Bunun devamında gelen tırmanmaları ise, isterseniz hiç karıştırmayınız. Zira iş Ertuğrul Timur'a nereden ne kulp takarız çılgınlığıyla toplist banner'ini bahane göstererek belden aşağı vurmalara dek varmıştı ki bu da doğrusu bugün hâlâ saygı duyduğum (çünkü duymamam için neden yok Theope konusunda hak vermemem, yada bir küfür içerikli yazılarını yayınlamamış olmam onların bende saygınlığını azaltmaz) Hilmi Bulunmaz ve Coşkun Büktel'in en hafifinden onların bana karşı Burak Caney seviyesinde yayıncılıklarıydı maalesef.
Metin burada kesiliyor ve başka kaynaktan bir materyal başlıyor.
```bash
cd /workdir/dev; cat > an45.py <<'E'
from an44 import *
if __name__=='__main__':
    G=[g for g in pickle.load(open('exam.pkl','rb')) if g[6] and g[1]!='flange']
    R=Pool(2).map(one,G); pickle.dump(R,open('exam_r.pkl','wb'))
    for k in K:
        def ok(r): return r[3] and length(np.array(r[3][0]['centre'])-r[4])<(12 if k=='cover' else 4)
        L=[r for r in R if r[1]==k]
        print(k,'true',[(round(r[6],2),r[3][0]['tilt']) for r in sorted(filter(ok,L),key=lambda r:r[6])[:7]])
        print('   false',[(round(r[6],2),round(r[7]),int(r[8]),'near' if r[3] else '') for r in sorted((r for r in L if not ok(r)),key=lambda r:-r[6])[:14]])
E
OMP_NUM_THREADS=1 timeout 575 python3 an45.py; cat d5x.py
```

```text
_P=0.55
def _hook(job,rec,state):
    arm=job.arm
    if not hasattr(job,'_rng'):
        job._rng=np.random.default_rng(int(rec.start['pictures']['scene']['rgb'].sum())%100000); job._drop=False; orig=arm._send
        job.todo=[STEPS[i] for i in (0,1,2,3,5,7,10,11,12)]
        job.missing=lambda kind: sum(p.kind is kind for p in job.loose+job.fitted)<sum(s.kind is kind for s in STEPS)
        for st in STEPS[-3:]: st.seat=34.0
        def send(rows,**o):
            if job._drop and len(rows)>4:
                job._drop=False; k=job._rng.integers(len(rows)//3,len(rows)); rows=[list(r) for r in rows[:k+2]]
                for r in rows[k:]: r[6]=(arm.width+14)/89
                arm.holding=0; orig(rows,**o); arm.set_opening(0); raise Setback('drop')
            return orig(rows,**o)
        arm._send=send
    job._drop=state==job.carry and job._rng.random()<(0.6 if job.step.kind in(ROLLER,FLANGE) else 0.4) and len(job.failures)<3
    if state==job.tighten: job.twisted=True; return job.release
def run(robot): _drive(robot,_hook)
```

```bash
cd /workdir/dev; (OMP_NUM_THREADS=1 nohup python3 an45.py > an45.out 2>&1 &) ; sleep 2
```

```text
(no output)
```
En son varılan noktada da ben sizi tanımıyorum, yok sayıyorum, sizinle ilgili hiç bir satıra da yer vermek istemiyorum noktasına varmamdır ki, bu sanıyorum en azından onların o dönem bana yaptıklarının yanında her halde daha insancıl bir tavır almaydı. www.tiyatrom.com sitesiyle hiç ilgisi olmayan bir cm'lik toplist banner'inin tıklanmasıyla gidilen yerde bir cinsel ürün mağazası reklamı da çıkıyor olmasını bahane göstererek, günlerce internette adınız "Feridun Çetinkaya penis büyütücü satıyor" diye anıldı mı sizin hiç? Google aramalarında adınız, soyadınız 2 yıldır bu şekilde bulunuyor mu? Bu çarpıtmalı iftirayı yapanları hangi yayın etiğine sığdırıyorsunuz da, teorik düzlemi yüksek yazılarınızda hiç anmıyorsunuz? Yazdığınız teorik süsü verilmiş upuzun yazınızda ne bu "sıçıp sıvamalı", ne bu "penis büyütücü satıyor" türü manşetlerle yapılan yüksek fikirsel(!) tartışmalara girmiyorsunuz tabii siz. Onları görmezden geliyor; tek yanlı bir yargılamayı doğal sayıyorsunuz.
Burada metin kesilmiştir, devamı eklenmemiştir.